The Structure Of Plagues And Pestilences In Early Modern Europe


Download The Structure Of Plagues And Pestilences In Early Modern Europe PDF/ePub or read online books in Mobi eBooks. Click Download or Read Online button to get The Structure Of Plagues And Pestilences In Early Modern Europe book now. This website allows unlimited access to, at the time of writing, more than 1.5 million titles, including hundreds of thousands of titles in various foreign languages.

Download

The Structure of Plagues and Pestilences in Early Modern Europe


The Structure of Plagues and Pestilences in Early Modern Europe

Author: E. A. Eckert

language: en

Publisher: Karger Medical and Scientific Publishers

Release Date: 1996-06-14


DOWNLOAD





This book presents the most in-depth study ever undertaken of how plague and other infectious diseases affected populations in Central Europe between 1560 and 1640. Based on quantitative data gleaned from over 800 parish registers, the extended time period covered has allowed for the comparison of seven successive plague cycles. Wide variations between the characteristics of local and regional epidemics were discovered during this extensive research and this publication examines the contributing factors behind these effects, such as settlement patterns, trade routes and extreme changes in weather. It also uncovers evidence of the existence of two separate fields of activity responsible for the distribution of outbreaks and flow of the disease: maritime and regional (inland). Despite such statistical disparities, the author concludes that plague waves, while sensitive to such factors, were resilient and eventually overcame any obstacles in their path. As a well-documented study it will be of immense value to medical historians, epidemiologists and microbiologists, public health and tropical disease researchers, and social historians and demographers.

Incarceration and Slavery in the Middle Ages and the Early Modern Age


Incarceration and Slavery in the Middle Ages and the Early Modern Age

Author: Albrecht Classen

language: en

Publisher: Bloomsbury Publishing PLC

Release Date: 2021-10-19


DOWNLOAD





People in the Middle Ages and the early modern age more often suffered from imprisonment and enslavement than we might have assumed. Incarceration and Slavery in the Middle Ages and the Early Modern Age approaches these topics from a wide variety of perspectives and demonstrates collectively the great relevance of the issues involved. Both incarceration and slavery were (and continue to be) most painful experiences, and no one was guaranteed exemption from it. High-ranking nobles and royalties were often the victims of imprisonment and, at times, had to wait many years until their ransom was paid. Similarly, slavery existed throughout Christian Europe and in the Arab world. However, while imprisonment occasionally proved to be the catalyst for major writings and creativity, slaves in the Ottoman empire and in Egypt succeeded in rising to the highest position in society (Janissaries, Mamluks, and others).

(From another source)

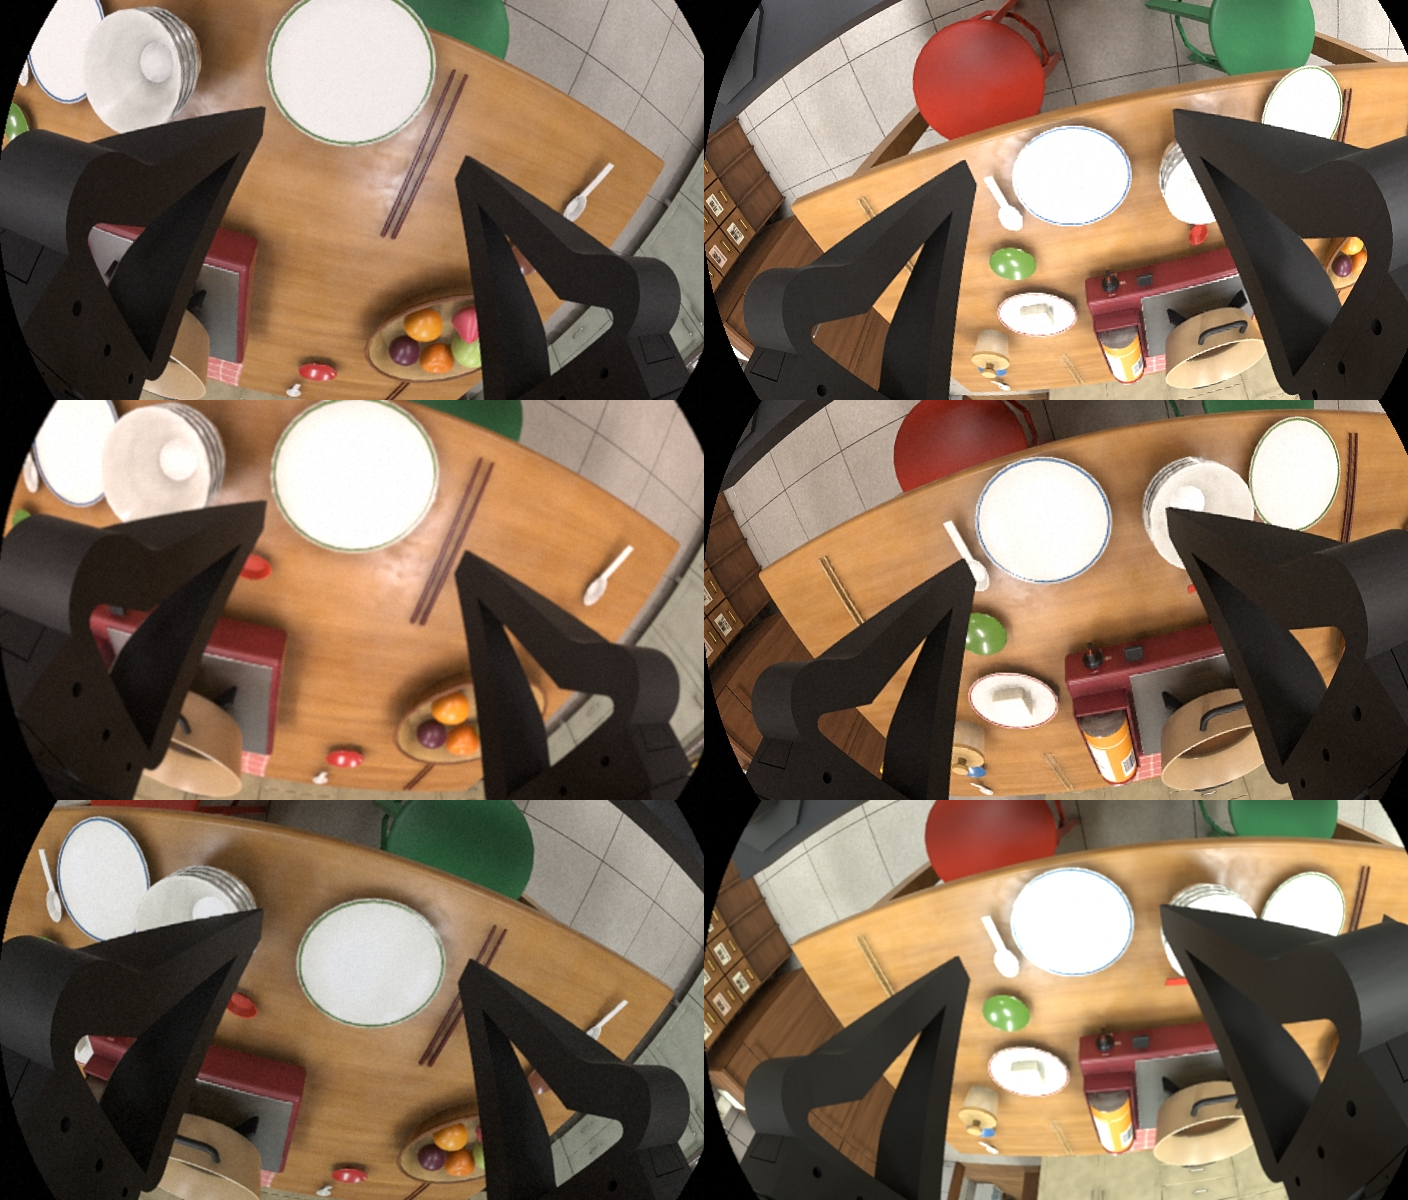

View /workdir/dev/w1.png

Nature in the Middle Ages and the Early Modern Times


Nature in the Middle Ages and the Early Modern Times

Author: Albrecht Classen

language: en

Publisher: Walter de Gruyter GmbH & Co KG

Release Date: 2024-07-01


DOWNLOAD





The study of pre-modern anthropology requires the close examination of the relationship between nature and human society, which has been both precarious and threatening as well as productive, soothing, inviting, and pleasurable. Much depends on the specific circumstances, as the works by philosophers, theologians, poets, artists, and medical practitioners have regularly demonstrated. It would not be good enough, as previous scholarship has commonly done, to examine simply what the various writers or artists had to say about nature. While modern scientists consider just the hard-core data of the objective world, cultural historians and literary scholars endeavor to comprehend the deeper meaning of the concept of nature presented by countless writers and artists. Only when we have a good grasp of the interactions between people and their natural environment, are we in a position to identify and interpret mental structures, social and economic relationships, medical and scientific concepts of human health, and the messages about all existence as depicted in major art works. In light of the current conditions threatening to bring upon us a global crisis, it matters centrally to take into consideration pre-modern discourses on nature and its enormous powers to understand the topoi and tropes determining the concepts through which we perceive nature. Nature thus proves to be a force far beyond all human comprehensibility, being both material and spiritual depending on our critical approaches.